Todd spends some time slamming his head into the cellar door. He opens the door, but does not go through. His kitchen is full of empty bottles of wine, and his TV shows old tapes.
Indy gets some pretty scary visions of the grandfather bleeding from his mouth and screaming. The bandana dog, and flickering lights and shadows. More and more Indy is seeing shadow people, who seem to be made of clay. He sits in the doorway, watching; a shadow goes past so he investigates. His tail a little too happy for the situation. More likely he'd have barked. An alert bark. He's a very quiet dog, other than some occasional whining.
The whistles Todd uses sound from the basement, light flickers on and off, and a shadow rushes to him. Indy wakes suddenly. It was a dream. He's grabbed and dragged under the bed. It's Todd, who's fallen, or hiding, it's unclear. A shadow hand strokes Indy, and suddenly Todd stands and moves away. He collapses and the door shuts, keeping him out. Indy barks. The cameraman tries to use the bed to hide his wagging tail. His ears are much too perky for the situation.
Indy parkours the roof to the ground and runs into the night barking. He's absolutely tearing through the forest looking for something. He stops at a light and looks behind, knowing there is something there. He's trapped by the crazy hunter's traps, trapped as the shadow approaches.
Luckily it's Todd and it is suddenly daytime. He gets chained up in the yard as Todd wanders into the forest barefoot. Indy's left out in the rain. He has a kennel, but stands on top of it, looking up at the window where we can hear Todd cough. In the dark, eyes can be seen. Then a fox. Maybe they were the same.
A shadow creature appears behind Indy. With clever use of reflections, it seems like blood splatters on the window, but it is just Todd coughing blood into the sink. Indy manages to get into his kennel, away from the shadow man. The shadow man's hand comes up from the dark and Indy bolts, but is pulled back and back into the kennel, until Indy changes tack and charges the kennel, rolling it over and breaking the poorly affixed chain.
Free, he must go past the hiding shadow man to find a way into the house. To Todd. Todd hugs him, but is then dragged away by the dog chain after seeing himself in the bed bleeding. Indy follows, smashing through a window and following into the vast basement. The inky blackness takes over Todd. He tells Indy he's a good dog, but he can't be saved.
Indy sits, facing the hole Todd disappeared into as the sun slowly rises. Todd's body is dead in bed. The red-bandana dog's body is at the bottom of the stairs. Todd's sister finds him. After a long wait, Indy runs up the stairs to her.
The film works because Indy does an amazing job and the cinematography is great. The way they shoot the angles and frame the dog is excellent. Indy is an uncertain animal, not a wolf, not a guard dog, but a pet who's faced with the unknown. The story would fall flat with a human main character, as it is quite slow and very contained, but the creepy creature and uncertainty work really well with a dog.

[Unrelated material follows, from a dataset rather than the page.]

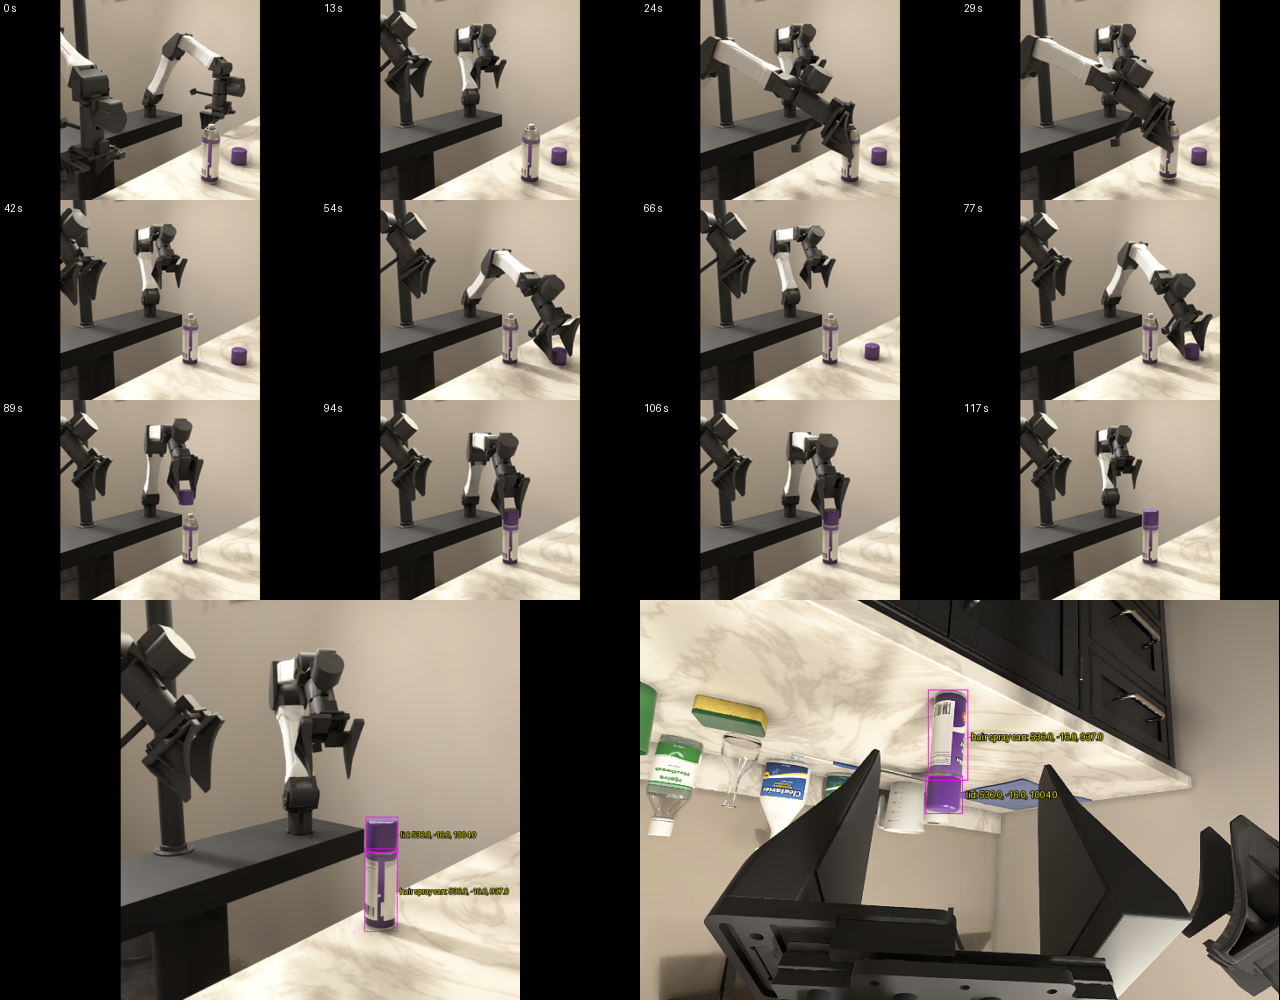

The idea the dog may die adds a level of horror that just doesn't exist when the victims are human. It's obviously a parallel to cancer, but it doesn't quite work as a metaphor. It's both too violent and too external. I think we needed more of it looming around Todd rather than seeming to be Indy's protagonist.
Merlin was less enthused than I was by all the focus Indy got. There was a pretty regular undercurrent of growling and screen-watching that is very rare from him. After a while he just fell asleep on top of my foot.